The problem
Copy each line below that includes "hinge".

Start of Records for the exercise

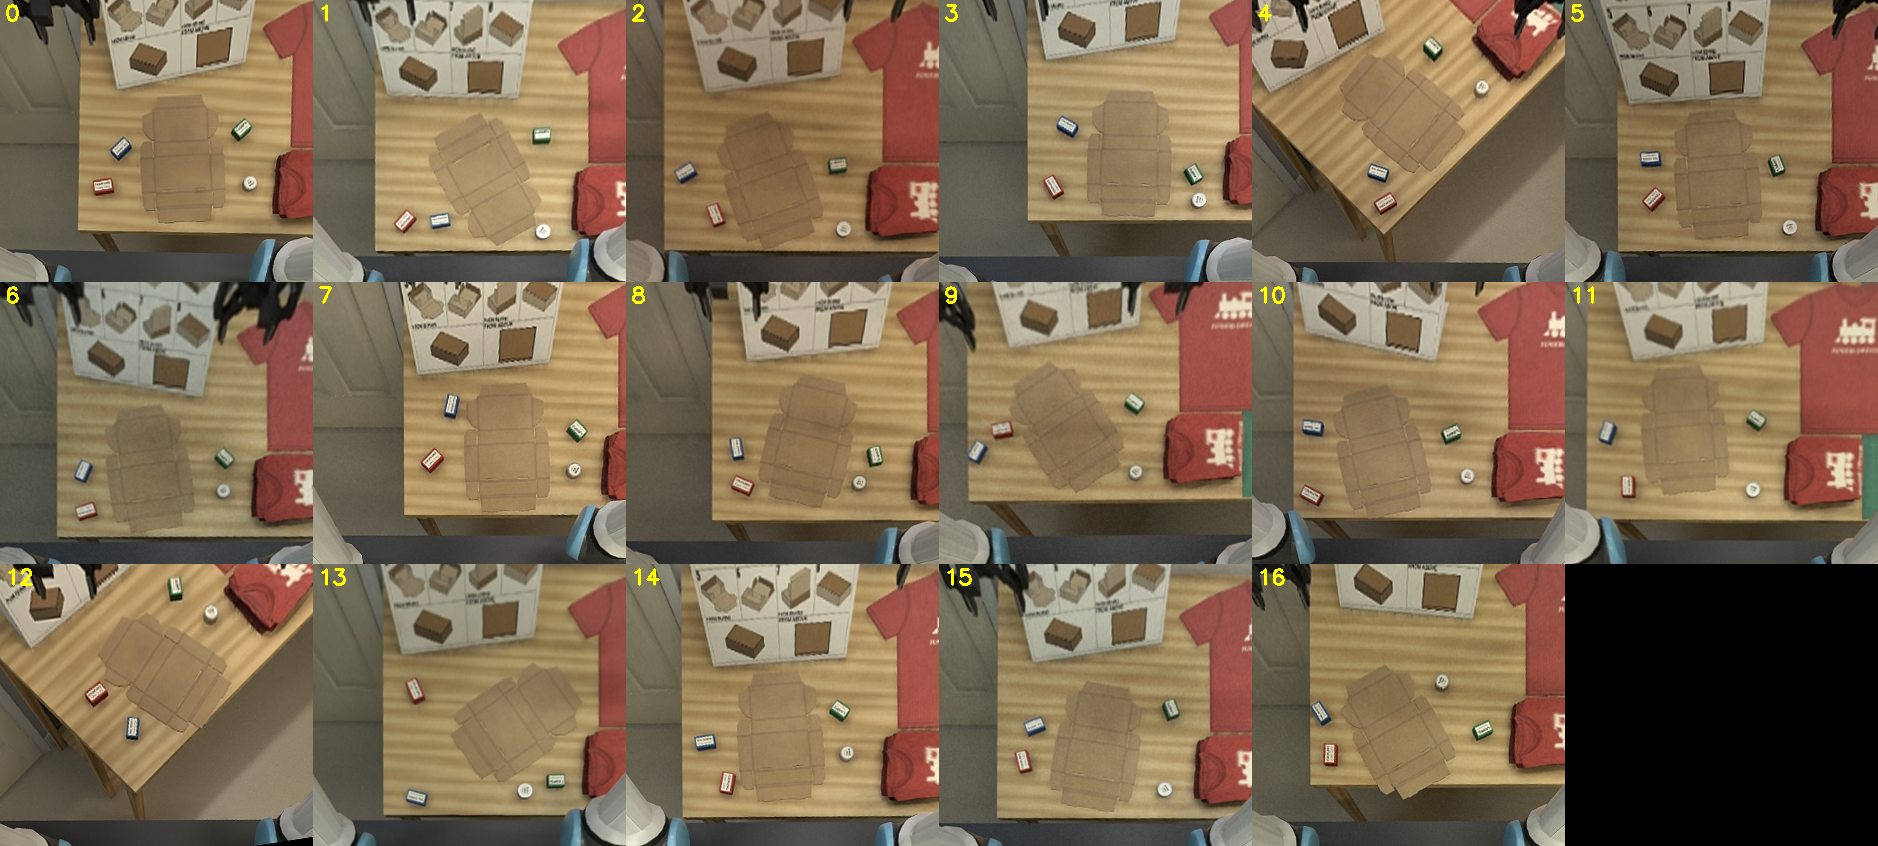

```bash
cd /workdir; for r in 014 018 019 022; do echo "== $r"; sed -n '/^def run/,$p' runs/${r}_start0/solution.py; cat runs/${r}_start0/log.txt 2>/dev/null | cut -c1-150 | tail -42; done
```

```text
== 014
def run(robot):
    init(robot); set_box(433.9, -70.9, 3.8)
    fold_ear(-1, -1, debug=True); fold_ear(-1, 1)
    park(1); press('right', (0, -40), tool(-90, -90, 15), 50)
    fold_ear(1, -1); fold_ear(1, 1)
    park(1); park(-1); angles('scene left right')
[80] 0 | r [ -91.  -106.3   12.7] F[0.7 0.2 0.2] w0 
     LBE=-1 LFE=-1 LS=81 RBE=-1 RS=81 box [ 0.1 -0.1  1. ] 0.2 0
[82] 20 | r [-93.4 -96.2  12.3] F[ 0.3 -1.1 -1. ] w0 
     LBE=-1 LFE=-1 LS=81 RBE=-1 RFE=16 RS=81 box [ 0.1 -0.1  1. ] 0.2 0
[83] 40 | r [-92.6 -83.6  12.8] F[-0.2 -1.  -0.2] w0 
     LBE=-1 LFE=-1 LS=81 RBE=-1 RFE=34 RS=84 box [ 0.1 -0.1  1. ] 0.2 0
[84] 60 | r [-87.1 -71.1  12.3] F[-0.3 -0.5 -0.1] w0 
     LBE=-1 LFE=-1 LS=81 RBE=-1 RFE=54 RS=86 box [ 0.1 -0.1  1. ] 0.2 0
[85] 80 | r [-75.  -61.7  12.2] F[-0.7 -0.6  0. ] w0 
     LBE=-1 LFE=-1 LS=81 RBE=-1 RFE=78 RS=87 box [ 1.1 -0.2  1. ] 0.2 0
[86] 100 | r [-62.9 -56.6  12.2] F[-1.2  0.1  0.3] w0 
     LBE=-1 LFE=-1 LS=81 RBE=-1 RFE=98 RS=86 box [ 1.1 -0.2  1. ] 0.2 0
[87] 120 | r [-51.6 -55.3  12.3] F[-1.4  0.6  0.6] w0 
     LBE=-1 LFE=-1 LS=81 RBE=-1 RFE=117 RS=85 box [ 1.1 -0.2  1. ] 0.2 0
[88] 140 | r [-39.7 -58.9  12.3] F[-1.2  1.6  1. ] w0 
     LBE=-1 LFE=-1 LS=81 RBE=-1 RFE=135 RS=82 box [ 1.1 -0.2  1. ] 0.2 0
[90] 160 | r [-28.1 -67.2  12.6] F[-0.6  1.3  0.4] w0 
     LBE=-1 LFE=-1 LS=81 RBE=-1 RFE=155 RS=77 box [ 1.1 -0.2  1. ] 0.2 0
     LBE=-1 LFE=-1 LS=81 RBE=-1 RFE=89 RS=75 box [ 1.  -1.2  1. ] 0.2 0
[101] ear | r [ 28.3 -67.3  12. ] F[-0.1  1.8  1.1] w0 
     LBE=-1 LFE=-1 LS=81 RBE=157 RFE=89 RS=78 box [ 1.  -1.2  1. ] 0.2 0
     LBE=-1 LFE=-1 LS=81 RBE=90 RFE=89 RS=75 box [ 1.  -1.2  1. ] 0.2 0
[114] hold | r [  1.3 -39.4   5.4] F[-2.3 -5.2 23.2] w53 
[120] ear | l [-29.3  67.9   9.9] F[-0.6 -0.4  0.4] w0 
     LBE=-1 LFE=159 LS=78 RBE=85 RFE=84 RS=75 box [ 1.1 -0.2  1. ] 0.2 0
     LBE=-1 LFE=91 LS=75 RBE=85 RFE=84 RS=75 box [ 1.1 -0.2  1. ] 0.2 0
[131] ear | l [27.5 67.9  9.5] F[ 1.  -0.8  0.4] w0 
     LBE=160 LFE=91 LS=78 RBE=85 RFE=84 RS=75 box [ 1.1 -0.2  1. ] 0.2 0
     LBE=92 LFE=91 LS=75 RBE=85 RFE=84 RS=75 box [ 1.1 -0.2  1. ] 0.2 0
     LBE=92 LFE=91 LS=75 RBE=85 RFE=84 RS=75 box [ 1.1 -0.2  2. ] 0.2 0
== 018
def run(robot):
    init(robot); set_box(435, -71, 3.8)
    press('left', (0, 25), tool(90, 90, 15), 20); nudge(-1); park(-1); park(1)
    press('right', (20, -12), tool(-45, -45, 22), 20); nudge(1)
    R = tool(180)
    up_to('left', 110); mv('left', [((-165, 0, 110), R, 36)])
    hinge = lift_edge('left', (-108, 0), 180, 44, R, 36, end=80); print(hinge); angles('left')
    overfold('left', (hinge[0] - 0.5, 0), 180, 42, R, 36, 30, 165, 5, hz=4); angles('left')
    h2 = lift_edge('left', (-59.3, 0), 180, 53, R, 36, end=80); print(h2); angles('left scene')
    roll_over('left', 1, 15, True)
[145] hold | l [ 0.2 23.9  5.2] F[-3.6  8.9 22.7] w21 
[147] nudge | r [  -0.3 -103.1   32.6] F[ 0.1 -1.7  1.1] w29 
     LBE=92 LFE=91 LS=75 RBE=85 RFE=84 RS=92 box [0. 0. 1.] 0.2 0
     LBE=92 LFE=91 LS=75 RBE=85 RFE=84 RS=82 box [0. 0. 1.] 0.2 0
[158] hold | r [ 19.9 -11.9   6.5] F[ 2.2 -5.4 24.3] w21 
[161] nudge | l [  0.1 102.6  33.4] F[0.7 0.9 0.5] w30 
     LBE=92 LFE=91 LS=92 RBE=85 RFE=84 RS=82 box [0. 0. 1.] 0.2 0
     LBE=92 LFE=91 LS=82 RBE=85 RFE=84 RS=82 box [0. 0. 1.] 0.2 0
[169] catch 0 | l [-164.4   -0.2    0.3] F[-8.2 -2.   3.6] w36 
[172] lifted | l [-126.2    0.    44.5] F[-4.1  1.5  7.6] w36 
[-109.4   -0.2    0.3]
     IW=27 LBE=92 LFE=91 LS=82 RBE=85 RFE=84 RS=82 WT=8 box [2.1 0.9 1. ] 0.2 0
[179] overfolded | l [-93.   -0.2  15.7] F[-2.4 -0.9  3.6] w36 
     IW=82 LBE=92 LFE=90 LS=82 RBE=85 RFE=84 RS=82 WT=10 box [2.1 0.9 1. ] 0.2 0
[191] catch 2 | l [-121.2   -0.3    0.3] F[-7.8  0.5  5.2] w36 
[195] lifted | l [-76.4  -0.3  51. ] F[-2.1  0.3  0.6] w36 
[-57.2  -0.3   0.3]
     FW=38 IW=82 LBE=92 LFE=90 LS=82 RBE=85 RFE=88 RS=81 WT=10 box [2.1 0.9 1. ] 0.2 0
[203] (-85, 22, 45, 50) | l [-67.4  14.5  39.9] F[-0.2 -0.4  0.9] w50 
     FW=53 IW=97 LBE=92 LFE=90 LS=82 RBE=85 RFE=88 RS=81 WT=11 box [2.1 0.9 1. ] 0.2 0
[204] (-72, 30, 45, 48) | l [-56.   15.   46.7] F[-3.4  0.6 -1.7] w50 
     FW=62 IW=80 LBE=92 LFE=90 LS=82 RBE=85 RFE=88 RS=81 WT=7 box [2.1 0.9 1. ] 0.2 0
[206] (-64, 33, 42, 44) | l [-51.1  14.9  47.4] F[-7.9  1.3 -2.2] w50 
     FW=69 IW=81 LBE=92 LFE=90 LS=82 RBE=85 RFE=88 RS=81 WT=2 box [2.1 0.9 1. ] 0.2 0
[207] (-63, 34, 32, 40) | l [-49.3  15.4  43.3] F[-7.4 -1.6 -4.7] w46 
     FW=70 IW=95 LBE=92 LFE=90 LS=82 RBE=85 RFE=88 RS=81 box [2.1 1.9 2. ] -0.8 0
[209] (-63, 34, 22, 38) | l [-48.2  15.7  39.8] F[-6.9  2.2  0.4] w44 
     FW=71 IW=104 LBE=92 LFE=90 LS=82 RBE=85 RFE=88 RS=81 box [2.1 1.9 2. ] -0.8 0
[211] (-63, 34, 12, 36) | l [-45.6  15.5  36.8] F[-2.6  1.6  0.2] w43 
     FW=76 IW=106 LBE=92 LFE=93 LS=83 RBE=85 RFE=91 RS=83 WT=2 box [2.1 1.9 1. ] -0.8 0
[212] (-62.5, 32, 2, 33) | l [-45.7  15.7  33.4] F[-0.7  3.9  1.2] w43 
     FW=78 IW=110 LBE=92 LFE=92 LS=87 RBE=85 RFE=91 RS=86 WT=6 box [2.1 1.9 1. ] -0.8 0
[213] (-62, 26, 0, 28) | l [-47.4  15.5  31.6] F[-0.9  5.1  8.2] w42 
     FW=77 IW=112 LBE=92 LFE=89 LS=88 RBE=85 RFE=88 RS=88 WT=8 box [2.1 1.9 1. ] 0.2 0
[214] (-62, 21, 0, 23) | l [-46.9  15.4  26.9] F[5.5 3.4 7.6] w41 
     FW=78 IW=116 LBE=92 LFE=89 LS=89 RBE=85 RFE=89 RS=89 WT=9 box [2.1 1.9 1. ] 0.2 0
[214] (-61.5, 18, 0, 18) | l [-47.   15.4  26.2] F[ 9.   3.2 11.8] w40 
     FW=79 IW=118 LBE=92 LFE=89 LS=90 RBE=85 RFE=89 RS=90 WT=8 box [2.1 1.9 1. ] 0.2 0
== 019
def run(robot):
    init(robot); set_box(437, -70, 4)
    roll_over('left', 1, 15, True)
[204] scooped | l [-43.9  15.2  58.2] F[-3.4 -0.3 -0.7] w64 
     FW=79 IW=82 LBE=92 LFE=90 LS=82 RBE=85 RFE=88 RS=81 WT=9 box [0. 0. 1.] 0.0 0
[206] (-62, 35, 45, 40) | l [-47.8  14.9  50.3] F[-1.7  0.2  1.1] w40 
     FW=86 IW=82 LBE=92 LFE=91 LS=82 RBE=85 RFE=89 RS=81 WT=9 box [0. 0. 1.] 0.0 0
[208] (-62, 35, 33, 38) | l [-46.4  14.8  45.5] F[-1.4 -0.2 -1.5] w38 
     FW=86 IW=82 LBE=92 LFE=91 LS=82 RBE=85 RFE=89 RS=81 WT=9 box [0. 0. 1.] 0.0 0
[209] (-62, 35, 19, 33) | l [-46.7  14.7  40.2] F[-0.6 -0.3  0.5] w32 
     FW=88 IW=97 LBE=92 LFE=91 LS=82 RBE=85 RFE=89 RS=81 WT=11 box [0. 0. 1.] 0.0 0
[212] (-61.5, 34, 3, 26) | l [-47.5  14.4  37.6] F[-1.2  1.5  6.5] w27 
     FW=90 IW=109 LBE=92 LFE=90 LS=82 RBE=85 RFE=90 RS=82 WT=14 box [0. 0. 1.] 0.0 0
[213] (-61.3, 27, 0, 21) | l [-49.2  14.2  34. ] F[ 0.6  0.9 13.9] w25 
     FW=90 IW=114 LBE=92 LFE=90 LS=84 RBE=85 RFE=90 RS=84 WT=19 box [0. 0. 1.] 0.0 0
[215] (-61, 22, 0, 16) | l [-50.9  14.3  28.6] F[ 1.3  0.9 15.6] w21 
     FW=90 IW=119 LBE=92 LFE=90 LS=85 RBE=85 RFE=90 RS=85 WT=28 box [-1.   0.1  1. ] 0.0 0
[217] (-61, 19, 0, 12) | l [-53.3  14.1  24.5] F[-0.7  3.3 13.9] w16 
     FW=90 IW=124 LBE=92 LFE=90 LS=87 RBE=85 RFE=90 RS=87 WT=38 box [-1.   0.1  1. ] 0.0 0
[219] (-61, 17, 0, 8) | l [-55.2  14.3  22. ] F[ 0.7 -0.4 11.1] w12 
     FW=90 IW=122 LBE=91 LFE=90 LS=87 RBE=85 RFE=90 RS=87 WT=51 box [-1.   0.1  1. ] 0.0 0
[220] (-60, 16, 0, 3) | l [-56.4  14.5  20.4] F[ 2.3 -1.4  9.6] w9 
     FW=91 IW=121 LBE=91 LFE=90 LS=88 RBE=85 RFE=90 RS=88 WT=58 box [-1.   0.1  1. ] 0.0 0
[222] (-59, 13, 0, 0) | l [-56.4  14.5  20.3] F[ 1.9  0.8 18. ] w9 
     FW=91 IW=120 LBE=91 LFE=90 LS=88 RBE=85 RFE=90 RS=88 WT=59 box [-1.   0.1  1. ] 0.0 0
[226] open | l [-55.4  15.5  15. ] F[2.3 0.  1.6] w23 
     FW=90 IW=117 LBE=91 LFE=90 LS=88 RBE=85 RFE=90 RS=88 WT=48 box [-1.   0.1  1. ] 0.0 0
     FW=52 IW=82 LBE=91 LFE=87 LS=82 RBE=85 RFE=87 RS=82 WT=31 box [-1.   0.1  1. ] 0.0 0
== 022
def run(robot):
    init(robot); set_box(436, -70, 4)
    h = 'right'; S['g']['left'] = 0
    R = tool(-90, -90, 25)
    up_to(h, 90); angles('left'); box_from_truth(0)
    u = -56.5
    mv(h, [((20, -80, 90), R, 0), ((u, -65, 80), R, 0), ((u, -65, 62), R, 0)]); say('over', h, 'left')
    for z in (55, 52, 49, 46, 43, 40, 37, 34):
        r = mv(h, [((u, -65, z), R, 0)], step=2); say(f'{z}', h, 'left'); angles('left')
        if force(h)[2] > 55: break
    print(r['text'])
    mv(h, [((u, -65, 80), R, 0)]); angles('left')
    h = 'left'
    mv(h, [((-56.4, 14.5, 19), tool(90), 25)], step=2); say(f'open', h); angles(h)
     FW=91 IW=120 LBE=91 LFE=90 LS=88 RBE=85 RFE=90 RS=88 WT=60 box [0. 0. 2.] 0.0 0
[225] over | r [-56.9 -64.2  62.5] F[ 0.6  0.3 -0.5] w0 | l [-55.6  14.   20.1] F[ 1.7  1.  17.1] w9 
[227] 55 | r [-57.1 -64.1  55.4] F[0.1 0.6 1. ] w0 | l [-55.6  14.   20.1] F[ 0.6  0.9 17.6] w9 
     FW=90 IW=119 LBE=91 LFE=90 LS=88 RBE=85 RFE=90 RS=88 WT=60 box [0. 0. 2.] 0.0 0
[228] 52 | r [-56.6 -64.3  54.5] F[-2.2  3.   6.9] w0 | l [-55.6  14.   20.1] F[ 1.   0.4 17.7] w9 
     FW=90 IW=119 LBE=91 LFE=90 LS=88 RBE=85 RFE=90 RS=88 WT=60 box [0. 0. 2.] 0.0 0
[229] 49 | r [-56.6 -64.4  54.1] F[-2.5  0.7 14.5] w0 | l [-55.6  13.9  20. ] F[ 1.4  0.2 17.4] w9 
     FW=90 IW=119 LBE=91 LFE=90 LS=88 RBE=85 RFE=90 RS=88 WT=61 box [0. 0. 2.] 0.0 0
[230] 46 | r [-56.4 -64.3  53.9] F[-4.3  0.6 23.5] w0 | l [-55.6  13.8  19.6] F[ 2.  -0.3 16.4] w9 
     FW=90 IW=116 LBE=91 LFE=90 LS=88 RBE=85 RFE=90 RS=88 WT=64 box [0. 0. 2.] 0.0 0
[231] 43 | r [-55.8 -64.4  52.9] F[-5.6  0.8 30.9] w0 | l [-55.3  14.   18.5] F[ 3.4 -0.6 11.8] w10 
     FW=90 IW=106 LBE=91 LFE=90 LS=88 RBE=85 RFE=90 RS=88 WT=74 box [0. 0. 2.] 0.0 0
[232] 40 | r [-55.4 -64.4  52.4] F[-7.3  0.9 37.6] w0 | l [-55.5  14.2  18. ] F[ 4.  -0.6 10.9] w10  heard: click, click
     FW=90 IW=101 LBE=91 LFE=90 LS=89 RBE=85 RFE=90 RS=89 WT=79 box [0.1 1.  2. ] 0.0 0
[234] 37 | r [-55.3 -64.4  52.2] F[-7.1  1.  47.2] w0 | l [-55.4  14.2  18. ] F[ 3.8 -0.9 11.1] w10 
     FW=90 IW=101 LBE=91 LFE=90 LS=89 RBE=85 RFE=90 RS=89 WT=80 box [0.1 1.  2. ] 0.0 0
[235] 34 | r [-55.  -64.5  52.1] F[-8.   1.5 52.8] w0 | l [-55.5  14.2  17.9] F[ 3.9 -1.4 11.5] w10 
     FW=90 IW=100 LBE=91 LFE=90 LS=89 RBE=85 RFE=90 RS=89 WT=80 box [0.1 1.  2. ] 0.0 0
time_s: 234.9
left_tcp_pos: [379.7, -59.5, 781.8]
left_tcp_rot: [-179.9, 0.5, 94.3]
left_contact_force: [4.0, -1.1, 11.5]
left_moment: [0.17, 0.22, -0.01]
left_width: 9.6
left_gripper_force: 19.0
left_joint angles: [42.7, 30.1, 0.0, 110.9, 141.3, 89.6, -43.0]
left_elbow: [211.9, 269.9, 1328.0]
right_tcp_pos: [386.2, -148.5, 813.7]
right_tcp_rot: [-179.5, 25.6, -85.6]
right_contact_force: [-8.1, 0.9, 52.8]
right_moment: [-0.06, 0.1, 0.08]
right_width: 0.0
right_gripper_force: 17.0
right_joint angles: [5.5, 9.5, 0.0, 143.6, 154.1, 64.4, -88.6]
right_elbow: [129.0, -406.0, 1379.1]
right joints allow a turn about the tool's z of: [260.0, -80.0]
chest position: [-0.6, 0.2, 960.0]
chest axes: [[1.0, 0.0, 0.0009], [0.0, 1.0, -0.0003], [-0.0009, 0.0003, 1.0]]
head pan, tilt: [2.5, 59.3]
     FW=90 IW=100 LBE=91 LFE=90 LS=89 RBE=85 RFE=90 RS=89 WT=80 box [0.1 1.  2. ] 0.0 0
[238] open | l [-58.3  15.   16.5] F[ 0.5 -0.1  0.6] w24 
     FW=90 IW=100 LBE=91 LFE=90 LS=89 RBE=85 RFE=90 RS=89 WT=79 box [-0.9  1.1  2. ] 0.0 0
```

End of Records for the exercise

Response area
    hinge = lift_edge('left', (-108, 0), 180, 44, R, 36, end=80); print(hinge); angles('left')
    overfold('left', (hinge[0] - 0.5, 0), 180, 42, R, 36, 30, 165, 5, hz=4); angles('left')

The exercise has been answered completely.